Еще до начала, до первого действия сцена затянута черным сукном, и траурное убранство не снимается даже после окончания пьесы. Еще до начала пьесы гибель героя неизбежна, и в этом–высшая правда, в этом- умиротворение. Недаром Гейне звал драмы Шекспира «светским евангелием»[440]; недаром он видел в них «откровение тайн природы». Это — потрясающие откровения глубинной жизни мира, и ни одна буква, ни одна йота не может быть изменена в «Гамлете» безнаказанно.
Конечно, сценические условия имеют свое право — требовать изменений в пьесе; но эти требования обусловлены не внутренним смыслом произведения, а совершенно внешними и чуждыми эстетике соображениями. Вильгельм Мейстер, т. е. сам Гете, изменил текст «Гамлета» для сцены; но с какой болью делает он этот сценарий, и как осторожно, о сумароковской развязке уже предусмотрено. Помните?: «…я не могу оставить Гамлета в живых, когда вся пьеса ведет его к с м е ρ τ и… Публике хотелось бы, чтобы он остался в живых… Я охотно готов оказать ей всякую услугу, но это совершенно невозможно» — так же невозможно, как врачу невозможно спасти от смерти больного, умирающего от хронической болезни, — невозможно несмотря ни на слезы окружающих, ни на честность или на полезность больного для общества[441].

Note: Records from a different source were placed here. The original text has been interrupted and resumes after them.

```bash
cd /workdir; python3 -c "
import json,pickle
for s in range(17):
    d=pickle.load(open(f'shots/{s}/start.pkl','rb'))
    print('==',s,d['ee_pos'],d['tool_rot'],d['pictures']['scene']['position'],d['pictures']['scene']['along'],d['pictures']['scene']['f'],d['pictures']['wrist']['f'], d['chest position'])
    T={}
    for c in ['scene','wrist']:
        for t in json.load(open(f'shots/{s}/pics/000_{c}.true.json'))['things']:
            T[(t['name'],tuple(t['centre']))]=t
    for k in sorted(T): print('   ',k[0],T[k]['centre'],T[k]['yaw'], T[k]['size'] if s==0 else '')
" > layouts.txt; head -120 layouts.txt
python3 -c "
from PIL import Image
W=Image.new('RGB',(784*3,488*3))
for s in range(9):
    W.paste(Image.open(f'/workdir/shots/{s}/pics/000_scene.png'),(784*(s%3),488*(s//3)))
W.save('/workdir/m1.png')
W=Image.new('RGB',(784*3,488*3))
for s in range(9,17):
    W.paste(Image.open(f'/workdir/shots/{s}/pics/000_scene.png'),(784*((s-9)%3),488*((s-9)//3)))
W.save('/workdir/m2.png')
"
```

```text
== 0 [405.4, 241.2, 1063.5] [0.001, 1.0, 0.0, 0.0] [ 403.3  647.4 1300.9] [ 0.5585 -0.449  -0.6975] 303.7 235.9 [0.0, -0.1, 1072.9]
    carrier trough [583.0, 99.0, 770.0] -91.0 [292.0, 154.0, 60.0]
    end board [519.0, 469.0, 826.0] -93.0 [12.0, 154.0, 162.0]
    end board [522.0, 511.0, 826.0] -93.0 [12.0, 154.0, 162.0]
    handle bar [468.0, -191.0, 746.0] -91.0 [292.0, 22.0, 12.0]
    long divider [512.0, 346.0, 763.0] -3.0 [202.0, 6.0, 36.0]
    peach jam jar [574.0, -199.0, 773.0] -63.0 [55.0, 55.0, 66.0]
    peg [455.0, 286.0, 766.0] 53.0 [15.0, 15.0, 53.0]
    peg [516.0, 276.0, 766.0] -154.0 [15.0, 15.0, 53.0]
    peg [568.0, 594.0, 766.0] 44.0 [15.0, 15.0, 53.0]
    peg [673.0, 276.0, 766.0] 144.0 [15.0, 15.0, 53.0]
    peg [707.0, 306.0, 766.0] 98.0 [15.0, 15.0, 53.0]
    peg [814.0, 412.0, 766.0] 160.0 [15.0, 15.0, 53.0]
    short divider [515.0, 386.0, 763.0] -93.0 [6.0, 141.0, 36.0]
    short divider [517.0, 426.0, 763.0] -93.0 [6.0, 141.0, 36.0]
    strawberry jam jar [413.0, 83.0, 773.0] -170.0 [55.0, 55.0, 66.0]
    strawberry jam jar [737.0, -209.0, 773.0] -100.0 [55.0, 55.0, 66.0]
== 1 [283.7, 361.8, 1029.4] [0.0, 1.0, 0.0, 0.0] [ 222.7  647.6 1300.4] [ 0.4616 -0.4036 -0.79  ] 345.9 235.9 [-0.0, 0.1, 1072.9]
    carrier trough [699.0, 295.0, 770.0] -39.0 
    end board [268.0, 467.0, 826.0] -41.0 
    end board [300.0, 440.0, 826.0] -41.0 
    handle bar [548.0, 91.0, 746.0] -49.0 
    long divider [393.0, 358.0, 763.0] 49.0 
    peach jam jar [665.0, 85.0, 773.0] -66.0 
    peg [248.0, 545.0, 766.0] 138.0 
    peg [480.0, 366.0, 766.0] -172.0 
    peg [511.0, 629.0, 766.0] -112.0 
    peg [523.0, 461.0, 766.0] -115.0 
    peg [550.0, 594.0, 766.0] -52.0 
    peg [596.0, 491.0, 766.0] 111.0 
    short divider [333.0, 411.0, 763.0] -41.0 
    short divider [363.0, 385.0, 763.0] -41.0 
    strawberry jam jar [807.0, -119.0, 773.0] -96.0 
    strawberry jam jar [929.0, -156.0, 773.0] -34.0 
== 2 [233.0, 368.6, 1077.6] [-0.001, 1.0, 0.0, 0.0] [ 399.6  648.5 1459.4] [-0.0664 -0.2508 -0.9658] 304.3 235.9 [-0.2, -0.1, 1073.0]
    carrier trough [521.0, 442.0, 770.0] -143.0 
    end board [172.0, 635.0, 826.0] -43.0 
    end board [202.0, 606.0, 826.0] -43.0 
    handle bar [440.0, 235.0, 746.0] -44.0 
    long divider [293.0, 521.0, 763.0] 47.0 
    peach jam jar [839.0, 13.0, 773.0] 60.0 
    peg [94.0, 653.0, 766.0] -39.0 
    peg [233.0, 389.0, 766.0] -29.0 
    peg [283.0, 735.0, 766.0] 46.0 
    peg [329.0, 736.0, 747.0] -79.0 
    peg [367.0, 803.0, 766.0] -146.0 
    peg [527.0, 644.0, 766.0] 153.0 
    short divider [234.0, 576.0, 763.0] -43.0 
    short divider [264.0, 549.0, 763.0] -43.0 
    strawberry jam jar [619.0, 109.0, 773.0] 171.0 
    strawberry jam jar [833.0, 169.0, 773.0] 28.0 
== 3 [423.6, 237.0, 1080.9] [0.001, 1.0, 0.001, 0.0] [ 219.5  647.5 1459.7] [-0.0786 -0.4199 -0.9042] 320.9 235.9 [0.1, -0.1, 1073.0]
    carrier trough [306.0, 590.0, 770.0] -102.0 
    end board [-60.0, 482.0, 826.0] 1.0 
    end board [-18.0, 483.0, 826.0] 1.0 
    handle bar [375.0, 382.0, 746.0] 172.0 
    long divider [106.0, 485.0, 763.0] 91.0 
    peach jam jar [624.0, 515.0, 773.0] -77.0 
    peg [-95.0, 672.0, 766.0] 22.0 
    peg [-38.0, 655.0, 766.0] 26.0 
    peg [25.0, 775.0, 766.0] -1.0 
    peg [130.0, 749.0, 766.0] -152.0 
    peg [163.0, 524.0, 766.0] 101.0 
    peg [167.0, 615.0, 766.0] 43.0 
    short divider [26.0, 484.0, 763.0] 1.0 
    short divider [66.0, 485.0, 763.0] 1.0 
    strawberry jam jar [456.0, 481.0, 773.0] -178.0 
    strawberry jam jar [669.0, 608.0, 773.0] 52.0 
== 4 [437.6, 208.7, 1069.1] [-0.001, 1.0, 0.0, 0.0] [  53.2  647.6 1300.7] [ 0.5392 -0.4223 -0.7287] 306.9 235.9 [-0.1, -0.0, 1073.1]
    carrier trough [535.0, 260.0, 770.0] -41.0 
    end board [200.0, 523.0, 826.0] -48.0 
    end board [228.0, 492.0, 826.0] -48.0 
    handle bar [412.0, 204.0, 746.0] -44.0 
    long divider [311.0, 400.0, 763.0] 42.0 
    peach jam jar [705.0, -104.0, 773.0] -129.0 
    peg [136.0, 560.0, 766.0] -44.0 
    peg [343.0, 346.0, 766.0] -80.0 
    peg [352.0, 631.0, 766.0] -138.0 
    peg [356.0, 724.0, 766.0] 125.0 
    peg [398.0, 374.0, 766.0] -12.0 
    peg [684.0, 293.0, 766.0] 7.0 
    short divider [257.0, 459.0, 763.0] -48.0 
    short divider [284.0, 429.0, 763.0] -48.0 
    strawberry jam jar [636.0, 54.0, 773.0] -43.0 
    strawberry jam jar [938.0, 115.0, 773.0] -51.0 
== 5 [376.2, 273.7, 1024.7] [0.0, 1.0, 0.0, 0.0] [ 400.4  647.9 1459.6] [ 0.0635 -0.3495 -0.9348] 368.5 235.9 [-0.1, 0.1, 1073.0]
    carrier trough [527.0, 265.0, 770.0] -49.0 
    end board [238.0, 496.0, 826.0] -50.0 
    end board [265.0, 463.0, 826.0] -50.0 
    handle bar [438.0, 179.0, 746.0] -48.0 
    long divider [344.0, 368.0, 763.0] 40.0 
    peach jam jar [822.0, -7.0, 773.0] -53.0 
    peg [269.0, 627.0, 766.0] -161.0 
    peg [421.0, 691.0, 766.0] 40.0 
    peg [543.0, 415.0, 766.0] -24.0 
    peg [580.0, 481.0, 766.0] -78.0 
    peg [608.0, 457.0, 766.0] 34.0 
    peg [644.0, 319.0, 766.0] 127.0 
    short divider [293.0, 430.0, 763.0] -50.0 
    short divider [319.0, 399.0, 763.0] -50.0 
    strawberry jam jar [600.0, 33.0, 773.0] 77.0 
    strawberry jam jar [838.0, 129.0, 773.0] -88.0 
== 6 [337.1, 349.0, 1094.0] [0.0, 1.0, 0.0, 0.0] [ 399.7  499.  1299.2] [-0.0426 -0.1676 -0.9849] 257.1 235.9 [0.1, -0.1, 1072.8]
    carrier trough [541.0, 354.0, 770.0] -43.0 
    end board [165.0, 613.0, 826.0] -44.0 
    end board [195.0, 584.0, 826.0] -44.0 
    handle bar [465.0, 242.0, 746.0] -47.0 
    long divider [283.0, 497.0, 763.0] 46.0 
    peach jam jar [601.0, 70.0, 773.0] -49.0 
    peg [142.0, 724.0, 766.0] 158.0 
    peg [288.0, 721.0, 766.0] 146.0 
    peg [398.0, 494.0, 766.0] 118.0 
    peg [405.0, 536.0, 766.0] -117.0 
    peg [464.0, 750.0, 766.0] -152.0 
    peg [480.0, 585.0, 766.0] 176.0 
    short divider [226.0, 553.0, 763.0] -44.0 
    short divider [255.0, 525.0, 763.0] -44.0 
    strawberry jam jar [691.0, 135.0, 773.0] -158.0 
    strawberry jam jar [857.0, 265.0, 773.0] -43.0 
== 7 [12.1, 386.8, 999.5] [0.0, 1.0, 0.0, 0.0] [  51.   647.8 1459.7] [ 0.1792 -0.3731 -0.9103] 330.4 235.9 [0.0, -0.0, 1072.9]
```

Целостность «Гамлета» — единство всего произведения–даже в читателе или зрителе неподготовленном, читателе, узнающем впервые «Гамлета», пробуждает неизгладимый и потрясающий своей силой трагический пафос. Может быть, потребуется немало работы, чтобы осмыслить его, чтобы иметь возможность ответить себе или другому, в чем секрет этого трагизма; может быть, это даже останется неуяснимым и тем более не оправданным философски для данного читателя. Может быть. Но непосредственное впечатление трагического столь сильно, что даже малознакомый с эстетическими формами не задумается назвать «Гамлета» трагедией. Однако, это не потому трагедия, что тут умирают. Нет, ибо тогда и фарс, который заканчивается нежданным избиением всех действующих лиц был бы трагедией. Трагичность не в гибели, а во внутренней необходимости этой гибели, в подготовке ее всем предыдущим, а гибель не в смерти, а совсем в ином. Не случайно, механически обрывается жизненная нить героя, и гибель его — как последнее звено цепи, скованной из ряда ситуаций. Именно потому и производит «Гамлет» впечатление трагического, что он органически целен, что к гибели ведет не случайная причина, а та самая сила, которая обуславливает собою весь ход действия, что пьеса — постепенная гибель, что трагедия «Гамлет» — сама гибель[442]. В этом–секрет того обаяния, которое имел и имеет «Гамлет», от своего создания и до наших дней. Бывали, конечно, отдельные голоса, вроде Фридриха Великого, «коронованного материализма», для которых произведения Шекспира — «странные чудовища английской сцены, которые преступают за пределы всякого вероятия и всякой пристойности». Но это было исключением, обусловленным предвзятыми теориями, а эстетика не может заниматься тератологией[443] ‚ она занята нормальными эстетическими восприятиями.